Use structured outputs
Structured outputs use a Pydantic BaseModel or JSON schema to enforce a response format on your agent, giving you typed, integration-ready data without extra parsing or post-processing. Use them when agent responses feed directly into external systems like APIs or databases, or when extracting structured information from unstructured content like documents and emails.
Define a schema with Pydantic
Define a Pydantic model in the response_format parameter:
Endpoint: POST /v1/threads/{thread_id}/runs Run agent
from pydantic import BaseModel, Field
from typing import List
from seekrai import SeekrFlow
class ProductReview(BaseModel):
product_name: str = Field(description="The full product name as listed")
pros: List[str] = Field(description="List of positive aspects, maximum 3 items")
cons: List[str] = Field(description="List of negative aspects, maximum 3 items")
recommended: bool = Field(description="Whether the reviewer recommends this product")
# Use structured output with your agent
result = client.agents.runs.run(
agent_id="your-agent-id",
thread_id=thread.id,
response_format=ProductReview
)Define nested Pydantic objects
You can also define multiple levels of Pydantic classes:
Endpoint: POST /v1/threads/{thread_id}/runs Run agent
from pydantic import BaseModel, Field
from typing import List
from seekrai import SeekrFlow
# Define nested objects first
class ReviewerInfo(BaseModel):
name: str
verified_purchase: bool
review_date: str
class ProductSpecs(BaseModel):
brand: str
model: str
price: float
category: str
# Main object that includes nested objects
class ProductReview(BaseModel):
product_name: str = Field(description="The full product name as listed")

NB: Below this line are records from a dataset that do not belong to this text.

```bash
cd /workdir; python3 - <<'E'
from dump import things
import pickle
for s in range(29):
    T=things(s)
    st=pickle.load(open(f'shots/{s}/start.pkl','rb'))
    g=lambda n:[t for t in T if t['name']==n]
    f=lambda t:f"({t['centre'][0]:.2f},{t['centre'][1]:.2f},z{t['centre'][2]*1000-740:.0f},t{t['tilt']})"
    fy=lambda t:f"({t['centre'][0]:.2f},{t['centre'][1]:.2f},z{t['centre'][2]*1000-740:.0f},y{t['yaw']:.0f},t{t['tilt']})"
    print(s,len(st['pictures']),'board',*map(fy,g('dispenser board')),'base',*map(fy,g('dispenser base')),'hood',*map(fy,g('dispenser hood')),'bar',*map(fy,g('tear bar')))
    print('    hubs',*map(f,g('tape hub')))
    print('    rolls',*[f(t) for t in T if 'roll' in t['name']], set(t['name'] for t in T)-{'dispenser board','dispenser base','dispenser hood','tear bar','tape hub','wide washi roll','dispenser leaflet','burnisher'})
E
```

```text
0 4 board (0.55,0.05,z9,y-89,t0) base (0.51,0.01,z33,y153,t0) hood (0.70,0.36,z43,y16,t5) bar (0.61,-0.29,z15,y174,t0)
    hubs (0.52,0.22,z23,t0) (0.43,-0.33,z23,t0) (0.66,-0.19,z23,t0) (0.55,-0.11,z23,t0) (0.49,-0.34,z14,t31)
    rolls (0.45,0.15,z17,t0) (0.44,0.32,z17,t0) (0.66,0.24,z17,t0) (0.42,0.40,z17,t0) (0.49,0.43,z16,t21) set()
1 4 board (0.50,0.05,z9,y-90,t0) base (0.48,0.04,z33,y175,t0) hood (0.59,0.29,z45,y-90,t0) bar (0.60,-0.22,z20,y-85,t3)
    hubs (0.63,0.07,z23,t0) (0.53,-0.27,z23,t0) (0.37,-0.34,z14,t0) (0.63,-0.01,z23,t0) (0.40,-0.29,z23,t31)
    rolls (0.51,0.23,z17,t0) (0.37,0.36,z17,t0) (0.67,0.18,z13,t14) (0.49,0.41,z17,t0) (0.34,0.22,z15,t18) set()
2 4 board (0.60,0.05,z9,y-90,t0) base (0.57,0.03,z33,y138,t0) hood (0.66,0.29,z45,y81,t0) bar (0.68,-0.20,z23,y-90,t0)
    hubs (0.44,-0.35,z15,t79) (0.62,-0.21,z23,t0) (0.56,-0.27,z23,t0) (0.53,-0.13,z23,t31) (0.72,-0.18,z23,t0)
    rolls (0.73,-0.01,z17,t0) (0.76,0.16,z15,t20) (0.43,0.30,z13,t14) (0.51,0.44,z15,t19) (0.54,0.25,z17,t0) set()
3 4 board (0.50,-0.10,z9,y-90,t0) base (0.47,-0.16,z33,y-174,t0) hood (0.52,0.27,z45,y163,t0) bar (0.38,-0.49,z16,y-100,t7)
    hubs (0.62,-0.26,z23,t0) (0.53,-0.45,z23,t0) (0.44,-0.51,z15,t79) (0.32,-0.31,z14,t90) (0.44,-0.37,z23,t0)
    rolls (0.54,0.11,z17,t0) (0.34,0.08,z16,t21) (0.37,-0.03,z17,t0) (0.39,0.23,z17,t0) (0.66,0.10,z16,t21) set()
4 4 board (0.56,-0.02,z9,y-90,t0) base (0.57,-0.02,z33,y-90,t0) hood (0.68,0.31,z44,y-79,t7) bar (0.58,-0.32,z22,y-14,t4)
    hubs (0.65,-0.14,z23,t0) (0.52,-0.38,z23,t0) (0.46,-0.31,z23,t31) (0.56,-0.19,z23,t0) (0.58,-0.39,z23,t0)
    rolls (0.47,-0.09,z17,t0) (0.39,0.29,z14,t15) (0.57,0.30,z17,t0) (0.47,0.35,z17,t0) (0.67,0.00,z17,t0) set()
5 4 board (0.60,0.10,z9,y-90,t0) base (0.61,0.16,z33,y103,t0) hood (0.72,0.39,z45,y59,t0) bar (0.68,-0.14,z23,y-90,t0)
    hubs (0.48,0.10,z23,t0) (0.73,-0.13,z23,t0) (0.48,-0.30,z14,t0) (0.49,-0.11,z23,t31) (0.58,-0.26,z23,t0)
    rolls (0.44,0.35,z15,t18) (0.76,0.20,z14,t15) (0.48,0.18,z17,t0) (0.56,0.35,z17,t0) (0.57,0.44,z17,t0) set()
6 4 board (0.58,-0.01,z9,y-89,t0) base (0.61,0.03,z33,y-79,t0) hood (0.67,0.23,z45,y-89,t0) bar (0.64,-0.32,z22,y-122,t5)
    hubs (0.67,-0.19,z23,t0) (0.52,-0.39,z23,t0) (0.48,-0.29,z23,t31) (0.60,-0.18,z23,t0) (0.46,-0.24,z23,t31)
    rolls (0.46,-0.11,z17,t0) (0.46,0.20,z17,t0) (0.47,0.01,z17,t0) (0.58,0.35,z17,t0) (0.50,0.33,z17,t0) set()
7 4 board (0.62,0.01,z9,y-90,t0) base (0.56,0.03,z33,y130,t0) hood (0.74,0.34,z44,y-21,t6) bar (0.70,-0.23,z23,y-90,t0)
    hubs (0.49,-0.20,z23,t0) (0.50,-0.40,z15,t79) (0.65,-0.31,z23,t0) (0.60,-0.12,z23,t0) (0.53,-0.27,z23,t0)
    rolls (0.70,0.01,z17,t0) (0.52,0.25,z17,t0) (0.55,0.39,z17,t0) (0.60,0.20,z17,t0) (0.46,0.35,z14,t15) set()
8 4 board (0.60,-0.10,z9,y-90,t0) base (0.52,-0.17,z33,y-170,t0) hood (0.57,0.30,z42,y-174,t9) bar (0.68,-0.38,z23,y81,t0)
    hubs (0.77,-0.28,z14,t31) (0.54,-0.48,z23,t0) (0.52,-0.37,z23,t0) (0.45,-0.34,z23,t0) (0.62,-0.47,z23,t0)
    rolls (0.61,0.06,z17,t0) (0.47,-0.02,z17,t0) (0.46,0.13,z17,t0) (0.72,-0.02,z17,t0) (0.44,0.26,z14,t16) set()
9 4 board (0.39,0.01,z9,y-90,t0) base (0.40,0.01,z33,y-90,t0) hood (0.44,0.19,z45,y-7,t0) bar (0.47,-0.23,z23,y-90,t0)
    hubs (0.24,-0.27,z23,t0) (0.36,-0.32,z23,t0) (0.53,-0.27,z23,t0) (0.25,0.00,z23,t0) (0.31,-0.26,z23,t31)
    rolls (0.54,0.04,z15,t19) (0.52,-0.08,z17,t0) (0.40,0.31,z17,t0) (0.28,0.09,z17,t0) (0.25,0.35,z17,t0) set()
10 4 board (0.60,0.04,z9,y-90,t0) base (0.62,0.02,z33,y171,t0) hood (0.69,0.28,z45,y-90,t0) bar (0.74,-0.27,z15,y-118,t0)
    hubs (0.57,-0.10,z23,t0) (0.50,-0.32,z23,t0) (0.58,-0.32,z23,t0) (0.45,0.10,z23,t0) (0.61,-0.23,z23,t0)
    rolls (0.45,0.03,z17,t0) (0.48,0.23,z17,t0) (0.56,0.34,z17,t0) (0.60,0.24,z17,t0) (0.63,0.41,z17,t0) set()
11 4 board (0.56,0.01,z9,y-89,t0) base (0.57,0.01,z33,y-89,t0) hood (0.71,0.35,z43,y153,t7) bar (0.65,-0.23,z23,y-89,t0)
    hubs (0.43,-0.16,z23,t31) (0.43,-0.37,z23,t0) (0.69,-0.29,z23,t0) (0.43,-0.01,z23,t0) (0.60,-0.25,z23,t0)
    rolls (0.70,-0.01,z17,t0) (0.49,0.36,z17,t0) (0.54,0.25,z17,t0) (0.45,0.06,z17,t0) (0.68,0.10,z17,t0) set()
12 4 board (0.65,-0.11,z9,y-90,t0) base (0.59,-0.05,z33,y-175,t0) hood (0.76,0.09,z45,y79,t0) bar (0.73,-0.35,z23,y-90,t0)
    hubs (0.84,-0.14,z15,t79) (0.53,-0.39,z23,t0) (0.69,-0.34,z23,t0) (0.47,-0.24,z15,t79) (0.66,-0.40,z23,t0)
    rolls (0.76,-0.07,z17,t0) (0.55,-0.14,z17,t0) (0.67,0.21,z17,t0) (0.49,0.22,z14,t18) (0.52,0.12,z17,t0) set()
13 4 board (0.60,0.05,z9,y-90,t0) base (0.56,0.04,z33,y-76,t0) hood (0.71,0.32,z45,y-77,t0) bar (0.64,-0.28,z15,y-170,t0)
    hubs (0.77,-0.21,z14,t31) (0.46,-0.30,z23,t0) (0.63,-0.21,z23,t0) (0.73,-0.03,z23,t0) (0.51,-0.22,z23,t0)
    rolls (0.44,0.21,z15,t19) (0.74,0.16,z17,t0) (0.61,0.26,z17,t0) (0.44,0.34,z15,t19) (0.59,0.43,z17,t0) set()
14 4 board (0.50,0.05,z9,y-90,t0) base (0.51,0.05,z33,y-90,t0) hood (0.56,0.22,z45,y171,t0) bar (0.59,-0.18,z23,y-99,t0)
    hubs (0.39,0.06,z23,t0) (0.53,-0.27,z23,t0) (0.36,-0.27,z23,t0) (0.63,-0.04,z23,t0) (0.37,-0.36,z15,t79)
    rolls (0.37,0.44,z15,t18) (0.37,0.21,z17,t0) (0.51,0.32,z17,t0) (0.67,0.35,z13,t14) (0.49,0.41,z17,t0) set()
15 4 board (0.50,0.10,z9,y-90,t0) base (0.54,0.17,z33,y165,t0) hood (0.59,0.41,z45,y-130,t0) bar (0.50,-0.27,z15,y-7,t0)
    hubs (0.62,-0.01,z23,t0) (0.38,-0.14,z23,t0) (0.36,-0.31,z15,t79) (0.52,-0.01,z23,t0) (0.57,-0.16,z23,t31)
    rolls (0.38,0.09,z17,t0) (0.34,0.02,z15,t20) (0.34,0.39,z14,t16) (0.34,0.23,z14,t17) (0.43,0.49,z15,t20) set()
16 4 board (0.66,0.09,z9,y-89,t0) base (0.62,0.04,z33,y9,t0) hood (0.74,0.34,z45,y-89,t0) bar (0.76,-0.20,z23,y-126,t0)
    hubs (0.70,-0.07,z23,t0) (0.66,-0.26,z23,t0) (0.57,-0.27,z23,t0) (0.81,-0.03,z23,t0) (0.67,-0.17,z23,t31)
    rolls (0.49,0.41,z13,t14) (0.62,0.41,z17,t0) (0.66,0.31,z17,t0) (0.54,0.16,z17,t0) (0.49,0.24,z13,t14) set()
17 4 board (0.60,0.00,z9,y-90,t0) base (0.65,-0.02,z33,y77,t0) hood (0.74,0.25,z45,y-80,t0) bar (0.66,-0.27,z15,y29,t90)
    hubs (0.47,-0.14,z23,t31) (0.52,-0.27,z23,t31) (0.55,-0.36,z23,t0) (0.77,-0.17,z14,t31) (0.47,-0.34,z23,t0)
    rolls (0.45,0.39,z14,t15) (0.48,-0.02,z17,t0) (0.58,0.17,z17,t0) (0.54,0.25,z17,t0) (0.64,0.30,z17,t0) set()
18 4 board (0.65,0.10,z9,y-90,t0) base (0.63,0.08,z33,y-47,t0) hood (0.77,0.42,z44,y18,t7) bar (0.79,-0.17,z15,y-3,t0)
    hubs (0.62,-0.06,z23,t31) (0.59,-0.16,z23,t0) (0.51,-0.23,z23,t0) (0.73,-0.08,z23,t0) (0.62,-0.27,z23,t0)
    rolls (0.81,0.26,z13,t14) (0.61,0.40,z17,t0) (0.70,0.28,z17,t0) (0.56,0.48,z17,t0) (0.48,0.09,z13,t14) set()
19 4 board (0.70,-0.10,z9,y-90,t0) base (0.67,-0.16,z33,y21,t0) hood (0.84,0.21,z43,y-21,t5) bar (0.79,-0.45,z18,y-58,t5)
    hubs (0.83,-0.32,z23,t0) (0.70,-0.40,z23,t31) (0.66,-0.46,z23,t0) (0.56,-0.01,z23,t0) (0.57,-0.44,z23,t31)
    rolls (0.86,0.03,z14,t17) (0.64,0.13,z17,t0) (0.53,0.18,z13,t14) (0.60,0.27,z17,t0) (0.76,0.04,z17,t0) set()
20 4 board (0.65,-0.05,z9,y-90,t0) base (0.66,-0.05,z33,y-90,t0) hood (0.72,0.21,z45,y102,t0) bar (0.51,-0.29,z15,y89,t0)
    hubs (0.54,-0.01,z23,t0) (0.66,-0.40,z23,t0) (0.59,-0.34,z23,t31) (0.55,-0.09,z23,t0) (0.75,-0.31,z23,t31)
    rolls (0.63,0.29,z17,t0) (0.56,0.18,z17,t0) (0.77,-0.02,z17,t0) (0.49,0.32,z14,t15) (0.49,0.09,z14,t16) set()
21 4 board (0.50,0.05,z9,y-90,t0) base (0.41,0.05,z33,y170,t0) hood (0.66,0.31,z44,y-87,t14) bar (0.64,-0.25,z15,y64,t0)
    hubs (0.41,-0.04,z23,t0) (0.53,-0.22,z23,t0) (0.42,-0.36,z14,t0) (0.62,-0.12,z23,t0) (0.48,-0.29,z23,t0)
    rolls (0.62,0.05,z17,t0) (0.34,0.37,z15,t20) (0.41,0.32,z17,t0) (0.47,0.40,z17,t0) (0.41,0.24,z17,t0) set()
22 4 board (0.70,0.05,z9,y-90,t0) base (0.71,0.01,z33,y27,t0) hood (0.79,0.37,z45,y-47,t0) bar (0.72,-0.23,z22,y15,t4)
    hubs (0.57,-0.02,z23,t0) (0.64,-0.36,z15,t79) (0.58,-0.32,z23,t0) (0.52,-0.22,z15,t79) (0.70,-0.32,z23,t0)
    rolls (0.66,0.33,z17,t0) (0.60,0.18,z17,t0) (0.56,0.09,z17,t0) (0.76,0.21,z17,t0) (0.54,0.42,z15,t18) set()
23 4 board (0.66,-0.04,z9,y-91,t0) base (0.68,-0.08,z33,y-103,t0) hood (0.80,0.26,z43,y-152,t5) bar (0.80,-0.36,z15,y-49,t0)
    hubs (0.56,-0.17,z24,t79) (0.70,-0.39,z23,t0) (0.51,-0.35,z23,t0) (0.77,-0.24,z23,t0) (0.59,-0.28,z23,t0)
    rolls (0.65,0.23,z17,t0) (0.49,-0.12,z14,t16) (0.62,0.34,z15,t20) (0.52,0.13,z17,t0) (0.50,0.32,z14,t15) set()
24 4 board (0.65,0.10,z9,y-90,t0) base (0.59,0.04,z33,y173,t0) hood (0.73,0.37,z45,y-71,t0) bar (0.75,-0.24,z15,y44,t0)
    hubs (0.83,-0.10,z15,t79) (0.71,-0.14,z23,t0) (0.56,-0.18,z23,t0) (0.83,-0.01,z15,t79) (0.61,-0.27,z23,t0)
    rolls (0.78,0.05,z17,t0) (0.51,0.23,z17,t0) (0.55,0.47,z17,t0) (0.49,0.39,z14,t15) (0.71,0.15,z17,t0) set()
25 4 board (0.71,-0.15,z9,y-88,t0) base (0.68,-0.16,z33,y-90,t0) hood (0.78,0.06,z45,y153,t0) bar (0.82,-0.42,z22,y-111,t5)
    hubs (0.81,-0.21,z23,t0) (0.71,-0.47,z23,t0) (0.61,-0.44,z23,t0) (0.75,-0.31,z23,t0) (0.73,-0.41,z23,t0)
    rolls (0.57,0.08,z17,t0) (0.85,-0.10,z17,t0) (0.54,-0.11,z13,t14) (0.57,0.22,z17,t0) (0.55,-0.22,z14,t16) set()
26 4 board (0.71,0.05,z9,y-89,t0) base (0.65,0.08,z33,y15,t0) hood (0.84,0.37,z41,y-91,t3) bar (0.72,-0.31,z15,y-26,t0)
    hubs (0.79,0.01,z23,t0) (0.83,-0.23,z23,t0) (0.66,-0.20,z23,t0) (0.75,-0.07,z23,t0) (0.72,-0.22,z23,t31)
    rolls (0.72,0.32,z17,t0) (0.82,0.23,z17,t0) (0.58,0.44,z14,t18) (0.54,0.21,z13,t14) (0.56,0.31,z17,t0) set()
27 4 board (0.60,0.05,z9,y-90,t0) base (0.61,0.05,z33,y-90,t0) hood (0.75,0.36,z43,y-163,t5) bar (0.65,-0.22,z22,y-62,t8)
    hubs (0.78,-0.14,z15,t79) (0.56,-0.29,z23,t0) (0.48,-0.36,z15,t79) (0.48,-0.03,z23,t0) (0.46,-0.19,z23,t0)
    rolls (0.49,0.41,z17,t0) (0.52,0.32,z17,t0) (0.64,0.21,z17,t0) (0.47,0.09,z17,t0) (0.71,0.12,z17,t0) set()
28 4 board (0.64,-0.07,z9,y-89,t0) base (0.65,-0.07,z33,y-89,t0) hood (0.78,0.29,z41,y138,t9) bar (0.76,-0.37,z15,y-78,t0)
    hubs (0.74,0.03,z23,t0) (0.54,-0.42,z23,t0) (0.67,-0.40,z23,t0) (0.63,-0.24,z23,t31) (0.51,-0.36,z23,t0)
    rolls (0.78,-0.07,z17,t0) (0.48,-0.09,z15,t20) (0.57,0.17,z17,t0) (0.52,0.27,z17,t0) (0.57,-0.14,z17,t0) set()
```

specs: ProductSpecs = Field(description="Technical specifications of the product")
reviewer: ReviewerInfo = Field(description="Information about the reviewer")
pros: List[str] = Field(description="List of positive aspects, maximum 3 items")
cons: List[str] = Field(description="List of negative aspects, maximum 3 items")
recommended: bool = Field(description="Whether the reviewer recommends this product")
# Use structured output with your agent
result = client.agents.runs.run(
agent_id="your-agent-id",
thread_id=thread.id,
response_format=ProductReview
)
# Agent will return nested data matching this structure:
# {
# "product_name": "Wireless Headphones",
# "specs": {
# "brand": "Sony",
# "model": "WH-1000XM4",
# "price": 299.99,
# "category": "Electronics"
# },
# "reviewer": {
# "name": "John Smith",
# "verified_purchase": true,
# "review_date": "2024-01-15"
# },
# "pros": ["Great sound quality", "Long battery life"],
# "cons": ["Expensive", "Heavy"],
# "recommended": true
# }Handle validation errors
When the agent cannot map its response to the defined schema, a validation error is returned.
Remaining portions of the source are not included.